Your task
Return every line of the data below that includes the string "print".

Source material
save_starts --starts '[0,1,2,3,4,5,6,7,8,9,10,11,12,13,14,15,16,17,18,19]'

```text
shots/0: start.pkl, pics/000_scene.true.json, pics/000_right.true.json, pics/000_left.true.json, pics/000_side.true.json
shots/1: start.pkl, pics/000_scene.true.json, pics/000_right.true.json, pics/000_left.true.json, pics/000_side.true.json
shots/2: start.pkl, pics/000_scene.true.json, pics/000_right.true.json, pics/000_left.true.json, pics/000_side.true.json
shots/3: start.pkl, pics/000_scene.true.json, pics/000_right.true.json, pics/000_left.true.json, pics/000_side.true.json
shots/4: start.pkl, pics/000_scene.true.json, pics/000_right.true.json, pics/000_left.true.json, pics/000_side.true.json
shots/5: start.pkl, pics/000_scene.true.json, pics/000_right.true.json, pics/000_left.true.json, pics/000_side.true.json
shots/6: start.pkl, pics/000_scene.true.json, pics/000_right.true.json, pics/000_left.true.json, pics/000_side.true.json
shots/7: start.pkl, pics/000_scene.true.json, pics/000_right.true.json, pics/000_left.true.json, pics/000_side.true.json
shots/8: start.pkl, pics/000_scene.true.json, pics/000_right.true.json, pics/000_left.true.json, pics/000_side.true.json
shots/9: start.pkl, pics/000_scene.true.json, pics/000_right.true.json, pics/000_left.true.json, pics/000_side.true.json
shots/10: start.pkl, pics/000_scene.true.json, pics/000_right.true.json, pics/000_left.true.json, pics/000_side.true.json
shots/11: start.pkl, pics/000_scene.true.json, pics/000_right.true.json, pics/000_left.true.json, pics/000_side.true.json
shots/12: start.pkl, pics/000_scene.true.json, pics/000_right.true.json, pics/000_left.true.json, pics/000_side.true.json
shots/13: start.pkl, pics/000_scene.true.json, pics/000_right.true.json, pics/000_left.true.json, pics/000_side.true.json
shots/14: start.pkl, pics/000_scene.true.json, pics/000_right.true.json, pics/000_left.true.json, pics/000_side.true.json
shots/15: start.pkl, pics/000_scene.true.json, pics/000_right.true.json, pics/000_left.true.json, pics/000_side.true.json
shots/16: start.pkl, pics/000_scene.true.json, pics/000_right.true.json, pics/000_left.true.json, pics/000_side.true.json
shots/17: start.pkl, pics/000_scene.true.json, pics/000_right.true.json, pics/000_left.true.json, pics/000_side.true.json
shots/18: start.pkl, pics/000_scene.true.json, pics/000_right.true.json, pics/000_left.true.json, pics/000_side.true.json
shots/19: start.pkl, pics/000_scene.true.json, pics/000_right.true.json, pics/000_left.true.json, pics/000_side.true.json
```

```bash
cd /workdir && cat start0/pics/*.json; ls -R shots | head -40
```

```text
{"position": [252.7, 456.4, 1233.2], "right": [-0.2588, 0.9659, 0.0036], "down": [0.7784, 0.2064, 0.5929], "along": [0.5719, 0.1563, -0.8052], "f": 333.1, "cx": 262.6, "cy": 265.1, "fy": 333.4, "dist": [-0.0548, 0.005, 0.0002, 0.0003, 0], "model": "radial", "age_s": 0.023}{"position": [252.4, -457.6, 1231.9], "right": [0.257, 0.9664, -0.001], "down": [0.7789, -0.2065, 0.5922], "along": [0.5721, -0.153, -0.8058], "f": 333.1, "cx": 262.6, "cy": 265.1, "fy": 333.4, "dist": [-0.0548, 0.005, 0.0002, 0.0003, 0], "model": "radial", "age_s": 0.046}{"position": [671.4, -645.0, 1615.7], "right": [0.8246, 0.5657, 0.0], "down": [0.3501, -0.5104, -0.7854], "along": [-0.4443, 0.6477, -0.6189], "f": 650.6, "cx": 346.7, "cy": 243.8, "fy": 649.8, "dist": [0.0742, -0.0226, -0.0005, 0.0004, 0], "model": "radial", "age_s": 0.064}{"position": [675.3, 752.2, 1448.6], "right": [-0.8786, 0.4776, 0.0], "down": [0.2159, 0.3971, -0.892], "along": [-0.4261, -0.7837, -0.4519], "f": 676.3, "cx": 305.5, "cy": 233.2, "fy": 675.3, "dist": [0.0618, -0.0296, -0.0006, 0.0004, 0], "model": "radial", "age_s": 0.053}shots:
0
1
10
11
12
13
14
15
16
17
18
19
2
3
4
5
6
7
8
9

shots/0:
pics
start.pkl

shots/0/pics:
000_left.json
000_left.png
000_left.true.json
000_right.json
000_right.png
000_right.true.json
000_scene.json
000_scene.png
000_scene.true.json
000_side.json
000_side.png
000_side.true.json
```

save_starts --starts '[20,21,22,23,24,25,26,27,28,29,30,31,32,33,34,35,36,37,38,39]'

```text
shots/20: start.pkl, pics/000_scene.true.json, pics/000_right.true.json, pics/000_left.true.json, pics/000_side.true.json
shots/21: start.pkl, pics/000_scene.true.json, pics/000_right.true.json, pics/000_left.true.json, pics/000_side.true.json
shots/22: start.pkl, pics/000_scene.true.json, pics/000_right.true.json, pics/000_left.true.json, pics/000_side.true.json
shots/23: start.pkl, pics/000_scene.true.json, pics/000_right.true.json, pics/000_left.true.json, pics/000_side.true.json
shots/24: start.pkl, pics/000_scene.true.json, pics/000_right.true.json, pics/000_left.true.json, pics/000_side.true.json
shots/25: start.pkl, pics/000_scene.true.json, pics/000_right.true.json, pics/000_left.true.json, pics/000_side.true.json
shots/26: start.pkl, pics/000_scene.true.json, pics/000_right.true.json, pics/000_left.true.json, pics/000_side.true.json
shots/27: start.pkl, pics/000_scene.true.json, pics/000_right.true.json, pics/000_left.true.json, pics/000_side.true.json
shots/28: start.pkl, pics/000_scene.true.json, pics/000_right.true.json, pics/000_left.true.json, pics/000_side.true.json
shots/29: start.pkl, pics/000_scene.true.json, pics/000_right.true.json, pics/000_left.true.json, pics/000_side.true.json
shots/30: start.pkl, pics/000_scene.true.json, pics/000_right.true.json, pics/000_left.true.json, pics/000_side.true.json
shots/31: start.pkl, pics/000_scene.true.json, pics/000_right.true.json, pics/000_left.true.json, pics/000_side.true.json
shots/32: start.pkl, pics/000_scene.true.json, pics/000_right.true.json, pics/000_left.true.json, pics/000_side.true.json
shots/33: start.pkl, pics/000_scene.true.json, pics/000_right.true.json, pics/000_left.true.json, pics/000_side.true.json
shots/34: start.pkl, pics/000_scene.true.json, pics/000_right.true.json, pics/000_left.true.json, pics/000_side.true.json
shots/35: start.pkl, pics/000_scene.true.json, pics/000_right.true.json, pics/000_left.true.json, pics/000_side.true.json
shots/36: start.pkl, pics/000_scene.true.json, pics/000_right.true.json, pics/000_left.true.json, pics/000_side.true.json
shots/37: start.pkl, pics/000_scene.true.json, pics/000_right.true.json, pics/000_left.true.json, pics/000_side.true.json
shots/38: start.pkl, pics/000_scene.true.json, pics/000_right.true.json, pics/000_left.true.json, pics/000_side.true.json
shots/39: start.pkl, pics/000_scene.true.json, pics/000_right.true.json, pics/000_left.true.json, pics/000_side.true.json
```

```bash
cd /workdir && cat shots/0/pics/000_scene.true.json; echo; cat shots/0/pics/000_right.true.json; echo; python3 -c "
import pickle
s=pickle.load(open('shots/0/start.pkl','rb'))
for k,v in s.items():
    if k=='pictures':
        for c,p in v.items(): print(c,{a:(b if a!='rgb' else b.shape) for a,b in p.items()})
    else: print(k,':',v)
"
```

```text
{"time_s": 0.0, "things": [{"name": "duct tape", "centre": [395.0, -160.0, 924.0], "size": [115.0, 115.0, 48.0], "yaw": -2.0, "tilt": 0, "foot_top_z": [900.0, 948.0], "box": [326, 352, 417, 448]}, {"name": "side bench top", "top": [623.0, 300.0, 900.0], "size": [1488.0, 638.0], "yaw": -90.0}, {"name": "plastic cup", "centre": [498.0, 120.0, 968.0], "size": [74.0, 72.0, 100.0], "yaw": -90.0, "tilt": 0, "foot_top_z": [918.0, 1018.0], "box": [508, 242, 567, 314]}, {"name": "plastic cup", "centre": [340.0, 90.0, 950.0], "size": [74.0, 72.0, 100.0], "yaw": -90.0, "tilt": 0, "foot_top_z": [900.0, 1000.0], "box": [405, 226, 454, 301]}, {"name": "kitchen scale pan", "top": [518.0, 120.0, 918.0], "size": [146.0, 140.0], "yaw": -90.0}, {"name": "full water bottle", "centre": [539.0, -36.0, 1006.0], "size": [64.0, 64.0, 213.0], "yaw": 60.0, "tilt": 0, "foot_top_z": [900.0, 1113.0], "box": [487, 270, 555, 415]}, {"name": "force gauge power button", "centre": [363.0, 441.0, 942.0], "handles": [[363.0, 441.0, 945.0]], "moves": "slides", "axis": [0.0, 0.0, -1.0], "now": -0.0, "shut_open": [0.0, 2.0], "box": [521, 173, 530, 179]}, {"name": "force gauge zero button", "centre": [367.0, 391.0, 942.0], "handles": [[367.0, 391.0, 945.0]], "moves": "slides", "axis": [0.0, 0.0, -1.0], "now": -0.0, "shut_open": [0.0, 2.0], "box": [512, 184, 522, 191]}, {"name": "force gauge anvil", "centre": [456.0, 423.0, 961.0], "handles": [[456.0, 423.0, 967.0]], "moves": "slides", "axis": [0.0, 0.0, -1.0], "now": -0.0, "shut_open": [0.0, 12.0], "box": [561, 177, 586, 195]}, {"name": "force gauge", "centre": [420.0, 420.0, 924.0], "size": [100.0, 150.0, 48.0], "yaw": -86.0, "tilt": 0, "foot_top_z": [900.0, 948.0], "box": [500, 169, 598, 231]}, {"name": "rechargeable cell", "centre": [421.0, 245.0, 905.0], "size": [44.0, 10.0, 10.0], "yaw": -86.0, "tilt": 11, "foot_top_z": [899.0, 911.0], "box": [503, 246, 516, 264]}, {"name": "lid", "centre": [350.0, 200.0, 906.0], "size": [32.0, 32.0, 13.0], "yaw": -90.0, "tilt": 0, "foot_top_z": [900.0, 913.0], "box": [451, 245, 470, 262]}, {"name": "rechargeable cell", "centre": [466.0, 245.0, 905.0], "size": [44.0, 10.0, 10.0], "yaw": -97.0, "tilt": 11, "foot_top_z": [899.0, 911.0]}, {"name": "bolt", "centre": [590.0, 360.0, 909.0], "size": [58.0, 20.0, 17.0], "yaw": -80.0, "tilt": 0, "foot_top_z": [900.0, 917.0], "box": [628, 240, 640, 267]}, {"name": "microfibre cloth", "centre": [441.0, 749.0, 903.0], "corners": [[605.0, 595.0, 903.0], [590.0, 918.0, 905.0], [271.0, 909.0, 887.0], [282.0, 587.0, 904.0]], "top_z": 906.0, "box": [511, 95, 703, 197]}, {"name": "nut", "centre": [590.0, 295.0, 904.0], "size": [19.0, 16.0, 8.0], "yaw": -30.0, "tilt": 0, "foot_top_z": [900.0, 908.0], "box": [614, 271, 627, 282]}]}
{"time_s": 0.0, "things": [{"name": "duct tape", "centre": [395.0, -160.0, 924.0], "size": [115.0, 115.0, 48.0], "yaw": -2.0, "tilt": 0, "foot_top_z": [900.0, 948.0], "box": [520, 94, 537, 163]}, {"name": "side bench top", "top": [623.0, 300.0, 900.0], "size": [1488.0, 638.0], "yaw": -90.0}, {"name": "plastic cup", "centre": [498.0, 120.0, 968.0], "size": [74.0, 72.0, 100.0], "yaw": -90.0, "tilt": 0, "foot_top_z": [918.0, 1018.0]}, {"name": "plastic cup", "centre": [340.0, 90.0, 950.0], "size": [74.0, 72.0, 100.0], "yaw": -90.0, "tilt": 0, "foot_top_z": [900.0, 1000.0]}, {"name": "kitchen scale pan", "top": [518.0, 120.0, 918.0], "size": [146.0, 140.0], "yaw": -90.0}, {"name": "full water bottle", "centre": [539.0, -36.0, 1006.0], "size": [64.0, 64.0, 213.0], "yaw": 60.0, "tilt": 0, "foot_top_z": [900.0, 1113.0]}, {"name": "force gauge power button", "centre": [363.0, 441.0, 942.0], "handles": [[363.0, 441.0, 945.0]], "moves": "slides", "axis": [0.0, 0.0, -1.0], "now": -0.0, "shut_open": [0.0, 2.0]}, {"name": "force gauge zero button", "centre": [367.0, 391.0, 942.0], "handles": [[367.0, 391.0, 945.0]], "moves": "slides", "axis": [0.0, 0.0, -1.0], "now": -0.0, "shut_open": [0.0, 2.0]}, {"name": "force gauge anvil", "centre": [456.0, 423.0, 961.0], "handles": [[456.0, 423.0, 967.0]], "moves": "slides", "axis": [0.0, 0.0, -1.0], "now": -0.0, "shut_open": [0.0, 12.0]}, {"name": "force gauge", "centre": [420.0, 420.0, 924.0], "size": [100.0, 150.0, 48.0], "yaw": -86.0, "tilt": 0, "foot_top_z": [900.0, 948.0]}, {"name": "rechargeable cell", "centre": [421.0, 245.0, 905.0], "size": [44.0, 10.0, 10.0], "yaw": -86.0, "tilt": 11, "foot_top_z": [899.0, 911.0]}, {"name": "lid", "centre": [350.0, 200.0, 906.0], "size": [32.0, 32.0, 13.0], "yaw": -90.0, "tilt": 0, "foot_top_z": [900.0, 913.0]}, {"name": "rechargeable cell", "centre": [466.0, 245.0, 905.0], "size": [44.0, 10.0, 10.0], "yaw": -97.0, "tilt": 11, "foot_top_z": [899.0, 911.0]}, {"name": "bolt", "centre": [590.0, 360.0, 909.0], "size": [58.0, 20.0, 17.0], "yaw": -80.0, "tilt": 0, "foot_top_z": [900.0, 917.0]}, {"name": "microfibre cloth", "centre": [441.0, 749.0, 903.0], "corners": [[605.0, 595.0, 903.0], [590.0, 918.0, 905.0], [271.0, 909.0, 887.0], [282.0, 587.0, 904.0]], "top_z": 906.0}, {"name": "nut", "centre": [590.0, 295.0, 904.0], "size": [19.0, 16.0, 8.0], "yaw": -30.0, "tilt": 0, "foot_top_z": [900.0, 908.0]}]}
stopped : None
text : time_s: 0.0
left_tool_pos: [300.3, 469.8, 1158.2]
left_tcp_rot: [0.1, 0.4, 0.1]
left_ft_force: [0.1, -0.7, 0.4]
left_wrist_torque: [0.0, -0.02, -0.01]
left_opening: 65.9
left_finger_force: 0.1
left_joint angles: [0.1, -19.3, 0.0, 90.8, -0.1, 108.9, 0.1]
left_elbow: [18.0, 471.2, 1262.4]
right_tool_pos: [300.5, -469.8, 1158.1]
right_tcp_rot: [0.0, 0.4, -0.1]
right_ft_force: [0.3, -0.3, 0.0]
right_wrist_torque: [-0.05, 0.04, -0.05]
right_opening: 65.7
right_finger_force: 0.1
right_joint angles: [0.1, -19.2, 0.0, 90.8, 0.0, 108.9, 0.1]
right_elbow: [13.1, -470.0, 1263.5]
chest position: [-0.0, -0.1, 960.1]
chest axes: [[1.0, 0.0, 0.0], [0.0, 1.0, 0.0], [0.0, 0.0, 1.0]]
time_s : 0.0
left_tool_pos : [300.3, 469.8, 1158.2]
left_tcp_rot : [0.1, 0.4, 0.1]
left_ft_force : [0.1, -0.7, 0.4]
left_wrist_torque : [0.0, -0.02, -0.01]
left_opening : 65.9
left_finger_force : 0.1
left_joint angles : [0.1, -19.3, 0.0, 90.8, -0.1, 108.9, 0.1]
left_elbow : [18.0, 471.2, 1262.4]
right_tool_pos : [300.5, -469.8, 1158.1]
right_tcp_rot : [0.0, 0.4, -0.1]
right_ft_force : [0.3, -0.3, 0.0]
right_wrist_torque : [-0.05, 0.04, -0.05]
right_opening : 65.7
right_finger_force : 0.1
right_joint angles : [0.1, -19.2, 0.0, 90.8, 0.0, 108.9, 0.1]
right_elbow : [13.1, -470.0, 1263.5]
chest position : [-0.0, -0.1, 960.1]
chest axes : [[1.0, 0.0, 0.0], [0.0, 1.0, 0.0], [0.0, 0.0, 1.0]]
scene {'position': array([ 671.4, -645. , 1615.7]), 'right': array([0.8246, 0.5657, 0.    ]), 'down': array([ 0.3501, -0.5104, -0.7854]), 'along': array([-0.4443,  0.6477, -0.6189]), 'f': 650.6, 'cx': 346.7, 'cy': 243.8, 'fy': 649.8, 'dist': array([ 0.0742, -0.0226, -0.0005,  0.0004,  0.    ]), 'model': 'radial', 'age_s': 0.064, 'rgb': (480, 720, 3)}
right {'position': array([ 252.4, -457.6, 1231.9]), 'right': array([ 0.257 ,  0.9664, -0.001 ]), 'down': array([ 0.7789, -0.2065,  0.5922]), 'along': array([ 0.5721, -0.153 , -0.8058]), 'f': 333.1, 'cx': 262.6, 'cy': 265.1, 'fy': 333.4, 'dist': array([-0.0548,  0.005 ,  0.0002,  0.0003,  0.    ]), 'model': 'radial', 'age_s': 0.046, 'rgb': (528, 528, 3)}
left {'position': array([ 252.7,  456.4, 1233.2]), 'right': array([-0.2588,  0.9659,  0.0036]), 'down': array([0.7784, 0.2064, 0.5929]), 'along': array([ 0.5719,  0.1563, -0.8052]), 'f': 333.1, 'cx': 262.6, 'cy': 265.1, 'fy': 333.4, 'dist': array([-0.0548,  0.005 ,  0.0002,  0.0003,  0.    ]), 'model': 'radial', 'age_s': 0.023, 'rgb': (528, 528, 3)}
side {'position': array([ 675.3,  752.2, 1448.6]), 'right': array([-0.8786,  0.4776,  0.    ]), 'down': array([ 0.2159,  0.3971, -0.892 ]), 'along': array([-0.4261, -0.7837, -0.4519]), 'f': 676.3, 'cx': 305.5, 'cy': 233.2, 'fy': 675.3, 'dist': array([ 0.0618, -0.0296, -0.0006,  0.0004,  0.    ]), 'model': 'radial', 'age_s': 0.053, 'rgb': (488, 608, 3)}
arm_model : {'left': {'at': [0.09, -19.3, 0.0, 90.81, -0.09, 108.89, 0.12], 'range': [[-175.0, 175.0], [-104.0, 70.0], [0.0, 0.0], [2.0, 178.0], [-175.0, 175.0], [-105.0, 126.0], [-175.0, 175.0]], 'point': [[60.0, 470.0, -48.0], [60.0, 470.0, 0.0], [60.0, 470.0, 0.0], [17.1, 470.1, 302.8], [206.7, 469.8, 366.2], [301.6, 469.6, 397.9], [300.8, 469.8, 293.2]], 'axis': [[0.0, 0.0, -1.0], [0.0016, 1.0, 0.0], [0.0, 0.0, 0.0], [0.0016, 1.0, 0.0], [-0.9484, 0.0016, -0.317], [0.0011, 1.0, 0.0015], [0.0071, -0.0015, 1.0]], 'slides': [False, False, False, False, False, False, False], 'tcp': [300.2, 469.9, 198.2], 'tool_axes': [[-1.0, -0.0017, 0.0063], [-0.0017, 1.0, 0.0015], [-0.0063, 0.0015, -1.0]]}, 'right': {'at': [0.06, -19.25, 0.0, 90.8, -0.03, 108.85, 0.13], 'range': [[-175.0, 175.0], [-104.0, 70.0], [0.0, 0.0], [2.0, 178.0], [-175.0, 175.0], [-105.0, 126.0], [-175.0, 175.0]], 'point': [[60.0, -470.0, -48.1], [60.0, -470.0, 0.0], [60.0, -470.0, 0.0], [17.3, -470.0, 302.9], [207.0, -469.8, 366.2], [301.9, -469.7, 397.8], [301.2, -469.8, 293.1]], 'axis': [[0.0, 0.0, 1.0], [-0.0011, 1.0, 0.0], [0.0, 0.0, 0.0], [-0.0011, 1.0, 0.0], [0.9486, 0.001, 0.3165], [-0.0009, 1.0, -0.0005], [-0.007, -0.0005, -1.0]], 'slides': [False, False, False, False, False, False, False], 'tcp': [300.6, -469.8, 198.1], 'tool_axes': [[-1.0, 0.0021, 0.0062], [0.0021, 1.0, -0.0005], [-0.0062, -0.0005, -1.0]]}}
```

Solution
        for c,p in v.items(): print(c,{a:(b if a!='rgb' else b.shape) for a,b in p.items()})
    else: print(k,':',v)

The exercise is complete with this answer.